Making the case for dresses as the ultimate comfort clothing
I don’t know why but for some reason putting on a dress always feels a bit like dressing ‘up’. Be it a mini, a midi or a maxi dress, it always feels like ‘making an effort’. Like I should only be doing it when people will see me. Which is kind of weird, because dresses, when you think about it, are the ultimate easy outfit. You only have to choose one piece of clothing, and you’re done. Sure, sometimes you have to think about what you wear underneath, but for the most part you can just throw it on and go. With many of us working from home and stuck indoors, it’s easy to reach for the comfiest and cosiest options, which we don’t usually think of as dresses. But why shouldn’t we? Dresses should be considered a go-to comfort option. They’re simple, easy, and flexible. With this in mind, I’ve ‘made an effort’, delved into my wardrobe, and chosen a week of comfy work from home dresses, in the hopes of persuading you to try your dresses next time you’re stuck for what to wear.
Before we get started, a pro-tip: If tights are one of the reasons you don’t consider dresses a comfort option, invest in some seamless ones. I used to detest wearing tights, but since I discovered seamless ones I actively enjoy wearing them. They’re like super cosy and soft leggings. Marks and Spencer in the UK do them, and you can find them online at places like Heist. They might be a bit more expensive thank your average pair, but in my experience they last a lot longer, so they’re still pretty good value.
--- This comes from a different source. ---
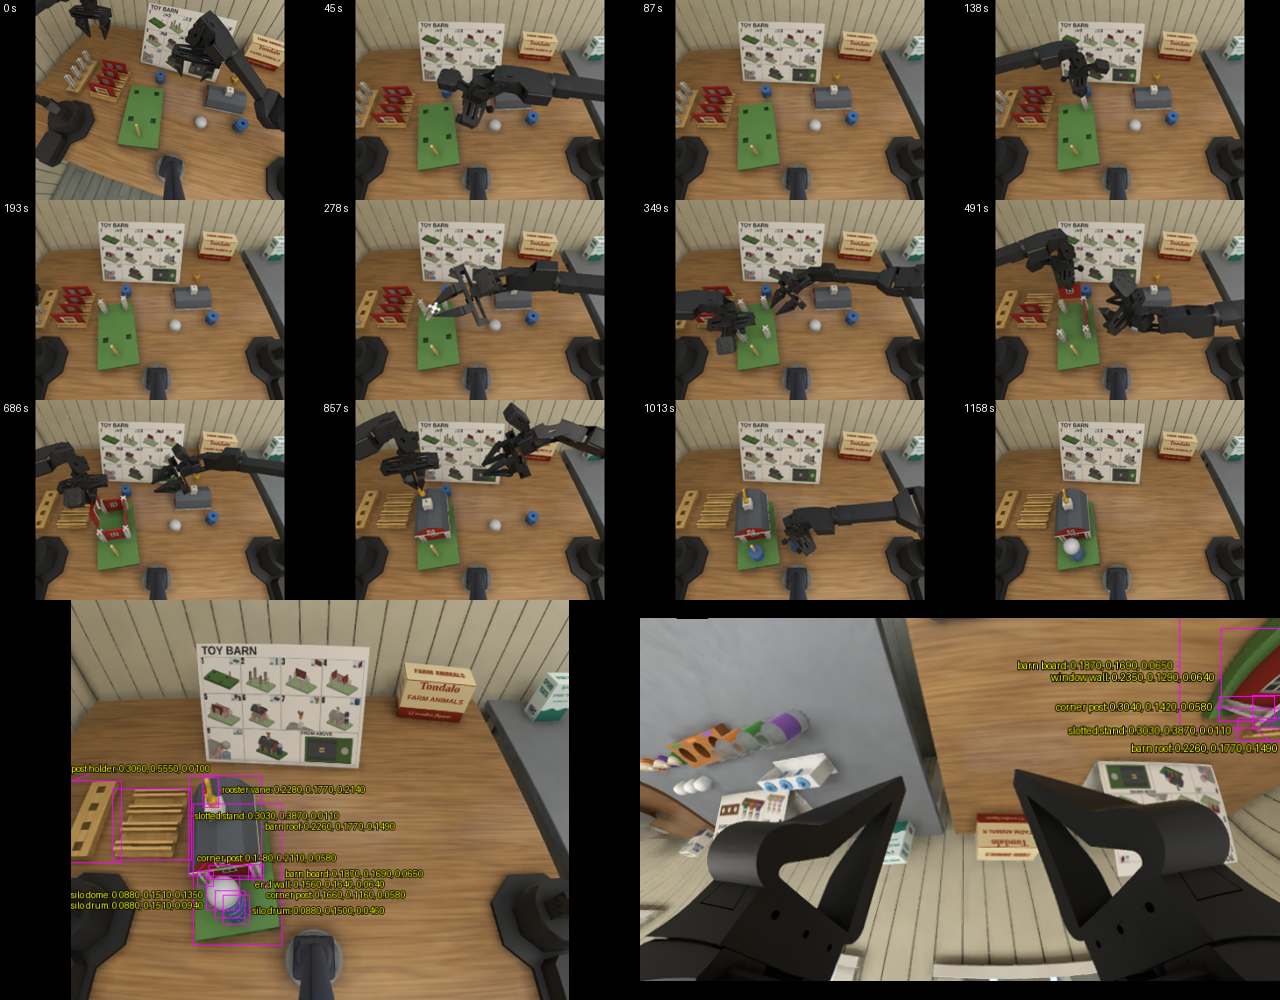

Back to the outfits: here are some dresses I chose for sitting at my desk, lounging on the sofa, and getting out on my iso-walks. All dresses, and all the height of comfort.
Gingham Dress – Mango
Starting off with a favourite. The world seemed to go crazy for gingham last year, and I was totally there for it. I had to hold myself back from buying every iteration of a gingham midi dress I could find, in every single colour. Exercising considerable constraint, I went for this neutral one from Mango. I like the button detail and the wide, boat-neck cut. I’m never quite sure where to tie the belt – I’m tempted to try it at the back but worry that might look a little milk-maidy. It has a triangle opening at the back which did once make me question whether I had it on the right way round – you could probably get away with wearing it back to front! The opening gives a bit of maturity to what might otherwise be quite a girlish look. Massive bonus points for having pockets!
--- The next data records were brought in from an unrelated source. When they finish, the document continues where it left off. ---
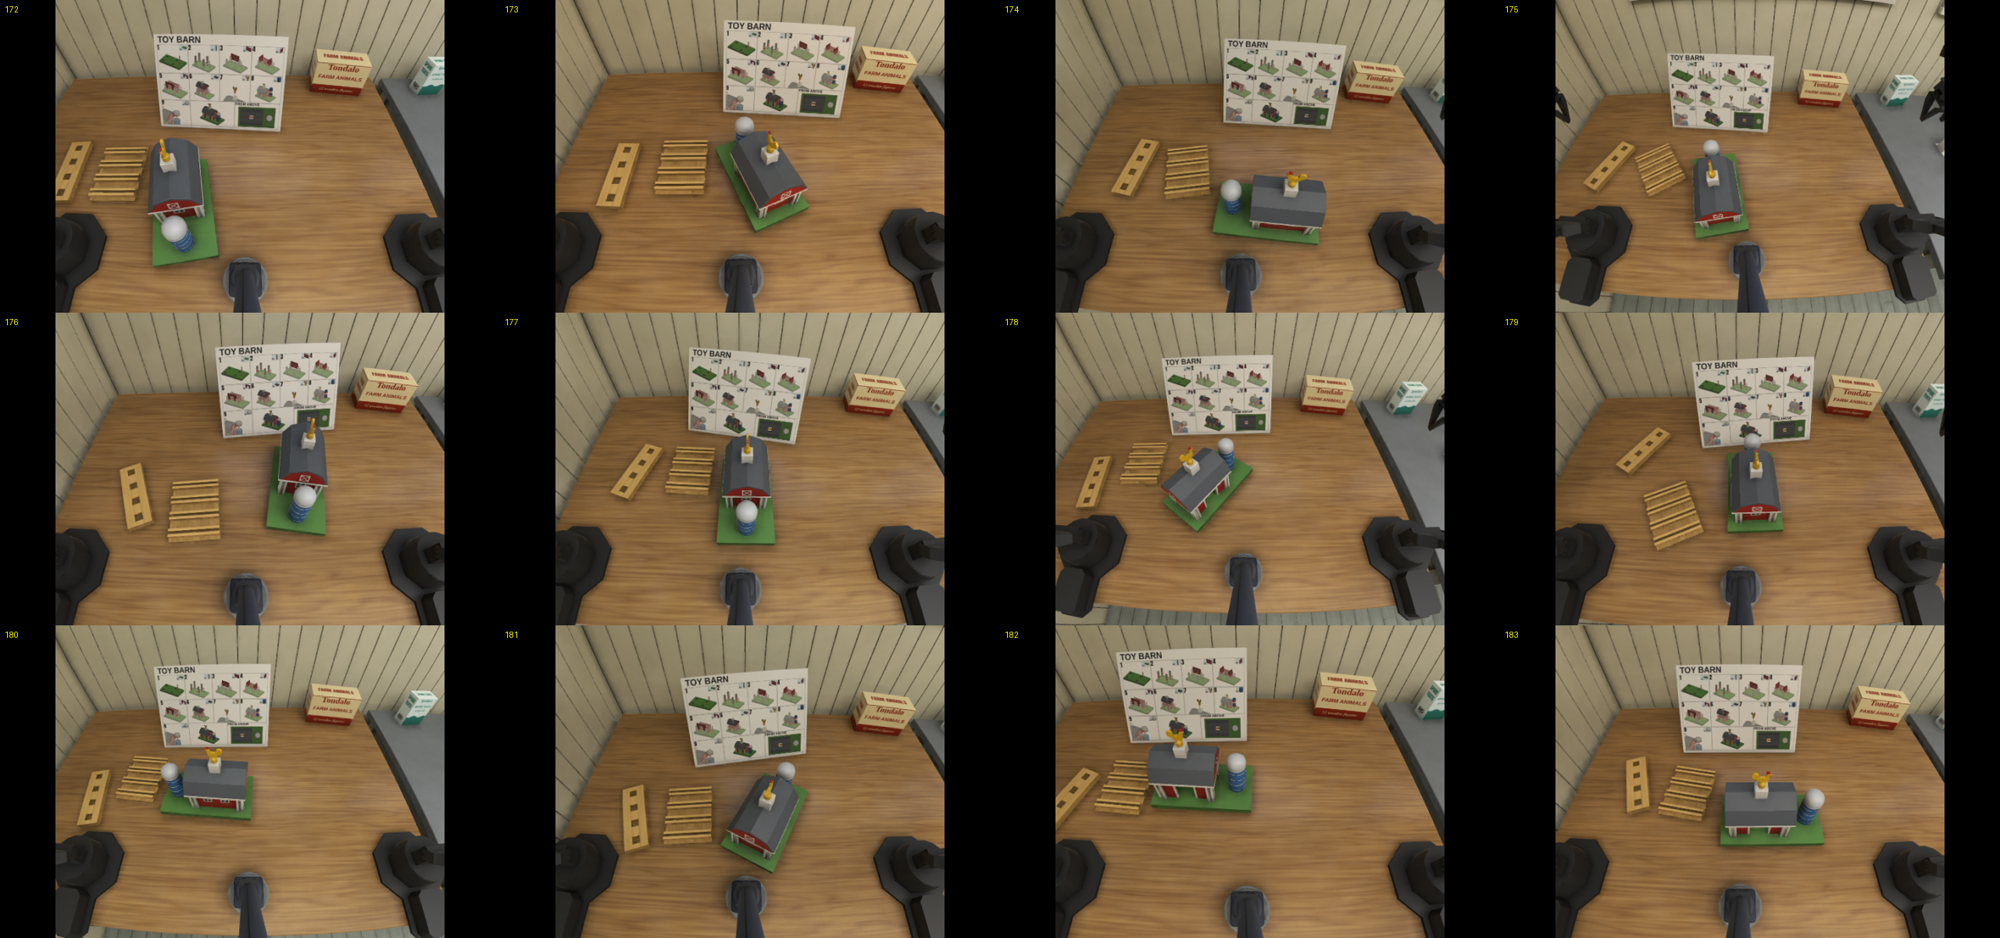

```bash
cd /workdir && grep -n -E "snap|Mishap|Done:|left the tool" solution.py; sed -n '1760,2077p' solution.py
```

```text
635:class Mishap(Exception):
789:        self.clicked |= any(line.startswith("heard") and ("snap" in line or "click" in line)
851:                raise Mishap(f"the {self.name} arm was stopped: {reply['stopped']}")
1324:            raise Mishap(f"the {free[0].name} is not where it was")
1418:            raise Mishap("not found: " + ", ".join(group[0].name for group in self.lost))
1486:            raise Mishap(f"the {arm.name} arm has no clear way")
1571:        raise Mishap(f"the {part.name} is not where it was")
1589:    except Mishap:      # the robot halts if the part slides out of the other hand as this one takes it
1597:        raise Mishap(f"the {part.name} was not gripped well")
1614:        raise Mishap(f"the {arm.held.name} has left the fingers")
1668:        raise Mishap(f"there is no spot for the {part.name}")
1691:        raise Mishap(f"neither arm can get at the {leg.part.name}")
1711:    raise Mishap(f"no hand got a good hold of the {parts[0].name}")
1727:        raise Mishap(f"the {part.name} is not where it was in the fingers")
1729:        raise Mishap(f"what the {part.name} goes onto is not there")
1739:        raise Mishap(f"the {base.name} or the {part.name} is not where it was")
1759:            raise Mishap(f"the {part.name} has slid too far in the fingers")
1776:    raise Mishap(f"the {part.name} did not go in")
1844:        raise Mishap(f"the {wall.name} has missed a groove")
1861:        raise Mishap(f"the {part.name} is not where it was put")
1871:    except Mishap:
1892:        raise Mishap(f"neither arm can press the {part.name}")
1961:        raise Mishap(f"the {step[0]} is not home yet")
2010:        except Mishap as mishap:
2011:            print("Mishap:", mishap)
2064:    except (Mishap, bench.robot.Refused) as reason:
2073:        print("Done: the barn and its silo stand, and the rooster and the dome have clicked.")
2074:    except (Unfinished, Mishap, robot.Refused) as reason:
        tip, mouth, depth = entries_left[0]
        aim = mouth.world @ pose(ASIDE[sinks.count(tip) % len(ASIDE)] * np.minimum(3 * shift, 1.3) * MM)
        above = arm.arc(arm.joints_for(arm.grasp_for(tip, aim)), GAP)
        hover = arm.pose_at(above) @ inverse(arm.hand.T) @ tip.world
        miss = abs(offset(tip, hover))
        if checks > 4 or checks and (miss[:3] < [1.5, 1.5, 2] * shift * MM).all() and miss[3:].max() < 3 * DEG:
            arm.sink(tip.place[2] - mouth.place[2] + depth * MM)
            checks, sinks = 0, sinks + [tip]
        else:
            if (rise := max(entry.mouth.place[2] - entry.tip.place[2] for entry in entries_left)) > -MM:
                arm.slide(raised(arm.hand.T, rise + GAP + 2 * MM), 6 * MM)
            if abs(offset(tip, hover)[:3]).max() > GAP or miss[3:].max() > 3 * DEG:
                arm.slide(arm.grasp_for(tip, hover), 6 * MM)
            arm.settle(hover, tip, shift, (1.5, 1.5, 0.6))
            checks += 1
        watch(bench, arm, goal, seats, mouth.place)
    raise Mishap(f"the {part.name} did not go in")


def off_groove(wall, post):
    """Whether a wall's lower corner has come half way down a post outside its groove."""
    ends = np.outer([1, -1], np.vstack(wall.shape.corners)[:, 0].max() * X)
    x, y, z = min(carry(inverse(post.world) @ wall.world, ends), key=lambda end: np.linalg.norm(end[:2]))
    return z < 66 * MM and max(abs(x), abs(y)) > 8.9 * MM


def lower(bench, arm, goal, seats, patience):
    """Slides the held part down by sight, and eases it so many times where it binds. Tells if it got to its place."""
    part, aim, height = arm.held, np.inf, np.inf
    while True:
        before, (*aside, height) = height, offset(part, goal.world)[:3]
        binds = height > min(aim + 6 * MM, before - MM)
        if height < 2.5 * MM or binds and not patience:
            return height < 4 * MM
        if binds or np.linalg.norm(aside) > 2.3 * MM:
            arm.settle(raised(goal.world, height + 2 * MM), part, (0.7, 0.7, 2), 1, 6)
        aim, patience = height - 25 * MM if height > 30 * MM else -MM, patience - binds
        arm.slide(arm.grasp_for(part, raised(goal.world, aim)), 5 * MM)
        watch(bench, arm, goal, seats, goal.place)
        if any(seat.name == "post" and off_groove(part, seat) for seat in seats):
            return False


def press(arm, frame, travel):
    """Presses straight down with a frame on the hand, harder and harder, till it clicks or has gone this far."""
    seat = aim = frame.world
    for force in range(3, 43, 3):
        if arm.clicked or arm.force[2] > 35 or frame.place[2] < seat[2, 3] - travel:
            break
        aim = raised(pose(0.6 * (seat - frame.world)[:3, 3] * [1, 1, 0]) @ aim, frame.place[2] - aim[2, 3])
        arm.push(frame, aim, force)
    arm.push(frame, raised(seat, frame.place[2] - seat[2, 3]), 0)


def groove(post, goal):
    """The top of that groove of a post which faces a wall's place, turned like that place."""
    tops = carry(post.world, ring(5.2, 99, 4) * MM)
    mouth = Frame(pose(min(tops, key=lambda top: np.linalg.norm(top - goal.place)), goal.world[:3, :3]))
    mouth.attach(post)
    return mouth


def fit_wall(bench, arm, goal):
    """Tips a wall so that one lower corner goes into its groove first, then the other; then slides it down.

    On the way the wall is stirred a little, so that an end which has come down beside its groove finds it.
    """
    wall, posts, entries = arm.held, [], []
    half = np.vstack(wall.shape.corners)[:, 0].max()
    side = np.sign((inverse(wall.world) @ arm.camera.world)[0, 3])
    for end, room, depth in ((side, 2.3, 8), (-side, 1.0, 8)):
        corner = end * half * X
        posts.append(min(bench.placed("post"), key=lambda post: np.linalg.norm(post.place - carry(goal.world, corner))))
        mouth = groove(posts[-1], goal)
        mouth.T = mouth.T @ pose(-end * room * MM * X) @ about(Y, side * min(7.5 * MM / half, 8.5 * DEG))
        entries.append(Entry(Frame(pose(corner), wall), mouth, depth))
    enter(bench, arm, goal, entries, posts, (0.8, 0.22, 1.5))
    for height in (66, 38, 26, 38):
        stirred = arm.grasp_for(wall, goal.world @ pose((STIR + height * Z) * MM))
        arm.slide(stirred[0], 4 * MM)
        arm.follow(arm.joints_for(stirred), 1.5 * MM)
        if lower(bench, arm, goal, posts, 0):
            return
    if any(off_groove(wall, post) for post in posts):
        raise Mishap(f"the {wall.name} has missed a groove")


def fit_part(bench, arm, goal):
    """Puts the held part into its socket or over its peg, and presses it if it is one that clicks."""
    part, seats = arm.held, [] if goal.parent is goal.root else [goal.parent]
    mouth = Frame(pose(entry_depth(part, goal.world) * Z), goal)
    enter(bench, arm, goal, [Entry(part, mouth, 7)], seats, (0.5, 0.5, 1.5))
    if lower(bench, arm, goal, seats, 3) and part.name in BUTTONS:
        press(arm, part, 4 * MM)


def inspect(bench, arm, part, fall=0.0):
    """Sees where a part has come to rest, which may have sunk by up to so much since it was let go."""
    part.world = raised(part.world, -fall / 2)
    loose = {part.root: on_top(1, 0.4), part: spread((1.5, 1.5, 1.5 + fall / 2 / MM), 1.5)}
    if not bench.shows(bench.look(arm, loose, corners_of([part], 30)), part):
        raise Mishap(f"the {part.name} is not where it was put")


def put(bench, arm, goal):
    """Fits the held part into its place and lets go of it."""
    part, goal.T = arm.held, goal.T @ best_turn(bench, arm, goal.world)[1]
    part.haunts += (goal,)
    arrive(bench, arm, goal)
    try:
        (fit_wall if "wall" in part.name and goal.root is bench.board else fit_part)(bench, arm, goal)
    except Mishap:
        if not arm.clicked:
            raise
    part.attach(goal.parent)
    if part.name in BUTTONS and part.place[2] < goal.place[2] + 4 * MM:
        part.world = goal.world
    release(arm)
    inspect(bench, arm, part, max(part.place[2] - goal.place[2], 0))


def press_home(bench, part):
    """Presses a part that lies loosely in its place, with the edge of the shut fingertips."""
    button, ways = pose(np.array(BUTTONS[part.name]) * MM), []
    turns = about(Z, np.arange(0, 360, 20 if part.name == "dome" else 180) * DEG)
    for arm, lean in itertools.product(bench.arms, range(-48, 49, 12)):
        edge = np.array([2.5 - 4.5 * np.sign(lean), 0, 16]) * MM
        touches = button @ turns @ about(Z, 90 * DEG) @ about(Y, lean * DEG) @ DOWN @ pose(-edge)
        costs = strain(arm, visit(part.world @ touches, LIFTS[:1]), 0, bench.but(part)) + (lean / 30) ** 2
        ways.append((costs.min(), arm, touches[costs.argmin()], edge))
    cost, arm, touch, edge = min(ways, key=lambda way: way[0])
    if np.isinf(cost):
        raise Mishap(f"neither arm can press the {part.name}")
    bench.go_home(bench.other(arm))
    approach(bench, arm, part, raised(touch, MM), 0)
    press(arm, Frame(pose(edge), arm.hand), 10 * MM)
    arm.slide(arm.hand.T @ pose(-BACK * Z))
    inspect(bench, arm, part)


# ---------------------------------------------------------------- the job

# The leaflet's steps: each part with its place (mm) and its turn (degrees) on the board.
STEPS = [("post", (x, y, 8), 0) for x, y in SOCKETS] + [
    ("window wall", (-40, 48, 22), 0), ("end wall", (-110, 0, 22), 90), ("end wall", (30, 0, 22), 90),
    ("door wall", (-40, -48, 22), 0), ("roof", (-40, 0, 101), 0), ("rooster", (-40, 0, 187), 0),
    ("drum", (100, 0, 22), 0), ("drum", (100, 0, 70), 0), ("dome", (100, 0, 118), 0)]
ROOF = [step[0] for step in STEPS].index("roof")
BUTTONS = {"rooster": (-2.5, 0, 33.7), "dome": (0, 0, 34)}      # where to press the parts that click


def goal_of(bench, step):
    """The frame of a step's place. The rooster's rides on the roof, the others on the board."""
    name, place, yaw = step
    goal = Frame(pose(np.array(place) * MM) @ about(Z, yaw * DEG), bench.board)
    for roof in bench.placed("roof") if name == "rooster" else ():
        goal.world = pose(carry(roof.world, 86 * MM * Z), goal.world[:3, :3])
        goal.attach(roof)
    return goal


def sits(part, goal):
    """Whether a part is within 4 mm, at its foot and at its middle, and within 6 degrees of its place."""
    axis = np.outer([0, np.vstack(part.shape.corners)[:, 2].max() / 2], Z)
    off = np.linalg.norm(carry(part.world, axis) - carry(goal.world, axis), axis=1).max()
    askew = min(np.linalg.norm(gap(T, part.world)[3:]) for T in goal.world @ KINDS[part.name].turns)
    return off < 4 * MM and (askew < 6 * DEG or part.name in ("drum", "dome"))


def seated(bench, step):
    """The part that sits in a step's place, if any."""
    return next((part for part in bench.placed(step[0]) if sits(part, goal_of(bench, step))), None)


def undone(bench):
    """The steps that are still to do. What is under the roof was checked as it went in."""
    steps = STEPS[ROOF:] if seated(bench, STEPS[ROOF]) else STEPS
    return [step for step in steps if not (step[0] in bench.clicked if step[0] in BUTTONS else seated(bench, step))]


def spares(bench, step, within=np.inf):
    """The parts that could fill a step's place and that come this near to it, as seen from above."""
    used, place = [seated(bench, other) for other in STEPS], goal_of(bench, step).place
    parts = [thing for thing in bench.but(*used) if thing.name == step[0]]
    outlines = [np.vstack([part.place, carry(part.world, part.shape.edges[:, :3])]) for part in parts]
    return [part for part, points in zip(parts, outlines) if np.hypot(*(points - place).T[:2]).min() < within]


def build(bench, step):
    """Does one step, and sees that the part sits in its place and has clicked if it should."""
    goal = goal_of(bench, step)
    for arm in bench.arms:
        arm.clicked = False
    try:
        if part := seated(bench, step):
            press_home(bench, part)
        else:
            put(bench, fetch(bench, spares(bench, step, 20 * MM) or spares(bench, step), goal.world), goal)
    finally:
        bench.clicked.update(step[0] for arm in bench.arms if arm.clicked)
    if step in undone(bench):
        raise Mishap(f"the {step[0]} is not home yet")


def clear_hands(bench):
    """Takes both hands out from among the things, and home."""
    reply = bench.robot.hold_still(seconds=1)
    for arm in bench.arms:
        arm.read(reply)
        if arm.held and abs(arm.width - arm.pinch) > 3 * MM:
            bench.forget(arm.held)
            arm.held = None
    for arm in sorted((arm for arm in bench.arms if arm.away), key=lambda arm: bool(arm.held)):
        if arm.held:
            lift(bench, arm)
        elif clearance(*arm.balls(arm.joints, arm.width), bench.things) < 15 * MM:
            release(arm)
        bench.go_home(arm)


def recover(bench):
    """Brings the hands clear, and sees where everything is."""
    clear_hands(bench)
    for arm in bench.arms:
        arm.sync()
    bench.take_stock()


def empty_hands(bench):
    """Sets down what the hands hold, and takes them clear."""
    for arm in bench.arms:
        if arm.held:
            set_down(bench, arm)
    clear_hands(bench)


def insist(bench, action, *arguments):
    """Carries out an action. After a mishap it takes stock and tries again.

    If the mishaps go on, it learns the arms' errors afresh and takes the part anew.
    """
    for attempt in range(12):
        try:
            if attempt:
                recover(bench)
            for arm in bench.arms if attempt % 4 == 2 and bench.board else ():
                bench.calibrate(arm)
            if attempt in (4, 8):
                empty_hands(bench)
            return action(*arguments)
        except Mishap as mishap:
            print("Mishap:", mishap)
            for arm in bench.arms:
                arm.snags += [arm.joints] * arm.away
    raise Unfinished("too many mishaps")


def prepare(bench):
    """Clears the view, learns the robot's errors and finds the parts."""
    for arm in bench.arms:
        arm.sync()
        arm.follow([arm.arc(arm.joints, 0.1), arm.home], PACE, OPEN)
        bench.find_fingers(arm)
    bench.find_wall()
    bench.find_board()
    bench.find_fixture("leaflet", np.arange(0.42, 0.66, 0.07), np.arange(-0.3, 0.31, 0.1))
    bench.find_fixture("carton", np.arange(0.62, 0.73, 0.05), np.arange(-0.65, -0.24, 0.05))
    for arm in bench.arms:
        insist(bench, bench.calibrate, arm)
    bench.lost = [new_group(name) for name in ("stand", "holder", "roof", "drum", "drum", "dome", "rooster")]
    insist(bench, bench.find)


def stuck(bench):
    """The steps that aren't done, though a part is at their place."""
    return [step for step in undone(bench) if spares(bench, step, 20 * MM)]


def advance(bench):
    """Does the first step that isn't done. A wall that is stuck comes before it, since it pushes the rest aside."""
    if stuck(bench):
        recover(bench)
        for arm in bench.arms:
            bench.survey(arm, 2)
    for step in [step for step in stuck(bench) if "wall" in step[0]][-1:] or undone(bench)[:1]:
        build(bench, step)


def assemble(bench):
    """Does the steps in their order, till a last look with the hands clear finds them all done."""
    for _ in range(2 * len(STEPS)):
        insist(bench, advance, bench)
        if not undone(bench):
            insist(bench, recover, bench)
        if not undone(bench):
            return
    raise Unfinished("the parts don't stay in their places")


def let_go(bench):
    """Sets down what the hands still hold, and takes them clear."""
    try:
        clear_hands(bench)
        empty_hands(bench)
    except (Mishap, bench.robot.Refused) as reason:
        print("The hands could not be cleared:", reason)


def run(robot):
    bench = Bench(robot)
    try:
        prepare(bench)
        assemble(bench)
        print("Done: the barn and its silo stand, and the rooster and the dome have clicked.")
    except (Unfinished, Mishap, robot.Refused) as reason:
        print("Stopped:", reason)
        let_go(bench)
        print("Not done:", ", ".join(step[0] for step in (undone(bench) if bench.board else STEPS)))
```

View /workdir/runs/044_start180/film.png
As an early aside, I currently have a grand total of two jumpers/sweaters (the rest are in my shipping), one of which is an enormously chunky, bright green one that doesn’t work with dresses. So if I do need to layer up it’ll almost certainly be some variant of the below: a light, black jumper knotted to give it some shape. I quite like the kind of ’50s silhouette this gives.
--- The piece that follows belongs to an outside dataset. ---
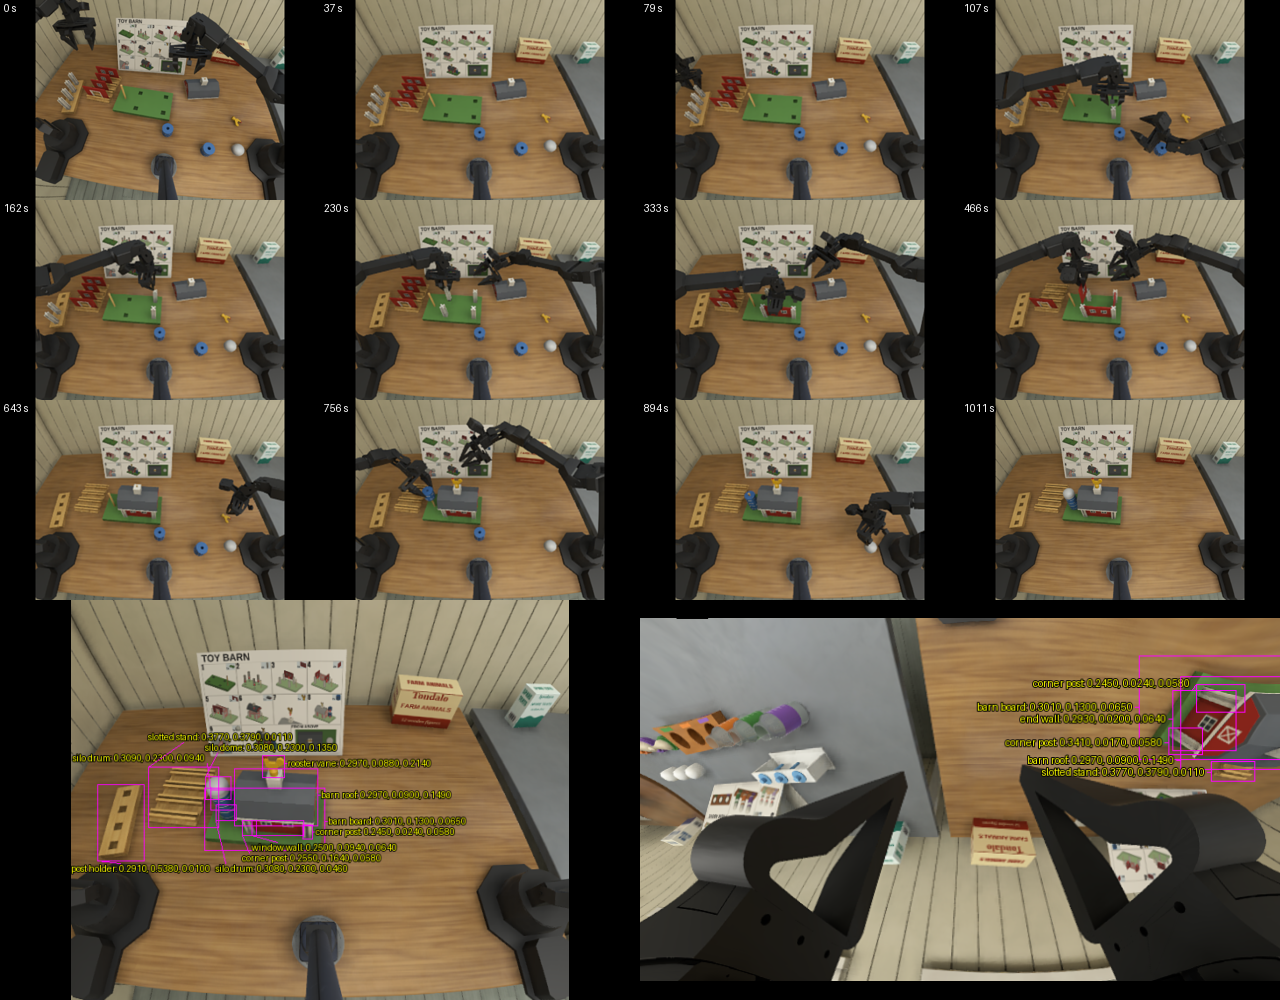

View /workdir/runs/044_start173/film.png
Floral slit midi-dress – New Look
Another relic of trends soon to pass, this New Look dress was kind of an early example of the prairie dress craze. The ditzy daisy print certainly suits that theme. But the cut itself reminds me more of 1930s evening dresses, with the little raised shoulders and the high neckline. There’s a key-hole cut-out that goes about halfway down the back, and a slit at the side, which stops it feeling too ‘modest’. The slit is a bit higher than I’d usually go for, but it’s so far to the side that it doesn’t present much risk. I love the sleeve length on this dress, it seems to hit at just the right point.
Given the hyper-femininity of the dress itself I like to pair it with sneakers for a slightly more casual and masculine edge. These are a recent purchase from Cotton On (my first in Australia!), as I realised I had basically only brought sandals with me. The white with black details is easy to match with a lot of outfits, and I like how it leans into the monochromatic look of this dress.
Blue open-back dress – Warehouse
This dress has been in my closet for longer than any of my other selections, and it has certainly earned its place. It has enough interest, with things like the waist detail and the back opening that you can get away without many accessories. I think simple is better when you’re working with such bold colours. I adore this rich blue, and love the way it brings out the red in my hair. Once again this dress has pockets, and they’re actually deep enough to hold my purse, phone and keys! Such freedom! Strictly it’s not open back, it just has a sort of flap/panel/vent (you can see it sticking out at the sides), which is greatly appreciated on a hot summer day. Despite being quite a wide A-line, the skirt is long enough to not blow up in the wind on a breezey day, so it is maybe my ultimate comfy dress!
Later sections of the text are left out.